That sequence is the whole game. Most owners treat the LOI as a formality and save their energy for the “real” contract.

They have it backwards. By the time you reach the purchase agreement, you’ve usually already signed away the competitive tension that would have given you the strength to negotiate it.

The terms you fail to pin down in the LOI don’t disappear. They come back in the definitive drafting, and they come back when you have no other bidder to walk to.

What a letter of intent actually locks in

A veterinarian reading a multi-page letter of intent at a kitchen table, pen resting on the document, late-evening light

A letter of intent isn’t a contract, and it isn’t quite an offer. It’s closer to a written agreement to explore a purchase on a defined set of terms.

As dvm360 puts it in its coverage of practice sales, the LOI describes the basic terms of the deal — the purchase price, the deal structure, the form and timing of payment, the assets and liabilities being transferred or kept, and the management and employment terms after closing.

Most of that is non-binding. But two parts almost always bind, and they’re the two parts that matter most to your position.

The binding parts: confidentiality and exclusivity

The first binding piece is confidentiality. You agree not to disclose the discussions or the terms.

That one is routine and rarely a problem.

The second binding piece is exclusivity, also called a no-shop — a clause that bars you from talking to, negotiating with, or accepting an offer from any other buyer for a fixed window while the chosen buyer runs diligence. This is the consequential one.

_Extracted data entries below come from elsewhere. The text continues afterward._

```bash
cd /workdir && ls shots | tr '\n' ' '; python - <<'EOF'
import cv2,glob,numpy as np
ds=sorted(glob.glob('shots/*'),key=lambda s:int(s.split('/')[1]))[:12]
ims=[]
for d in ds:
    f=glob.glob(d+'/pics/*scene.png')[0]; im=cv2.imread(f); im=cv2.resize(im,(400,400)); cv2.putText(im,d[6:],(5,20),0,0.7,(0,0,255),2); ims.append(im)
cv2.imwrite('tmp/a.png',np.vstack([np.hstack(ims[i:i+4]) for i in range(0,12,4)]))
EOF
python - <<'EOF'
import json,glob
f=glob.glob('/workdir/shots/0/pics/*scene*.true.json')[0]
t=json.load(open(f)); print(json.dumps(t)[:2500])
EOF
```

Today’s Veterinary Business, in its plain-language walk-through of practice sale documents, notes that the seller’s obligation not to entertain other offers until the LOI expires is one of the few genuinely enforceable parts of the document.

The window usually runs 60 to 90 days. For those weeks, you have exactly one buyer, and that buyer knows it.

The non-binding parts: price, structure, payment

Everything economic in the LOI is generally non-binding. The price is a number both sides expect to honor but neither is legally locked to.

The structure, the payment split, the earnout sketch, all of it is subject to the definitive agreement.

That cuts in a direction owners don’t expect. A non-binding price does not protect the seller.

It protects the buyer, who can revisit the number during diligence. What it does for the seller is set an anchor and, more importantly, set the moment you stop shopping.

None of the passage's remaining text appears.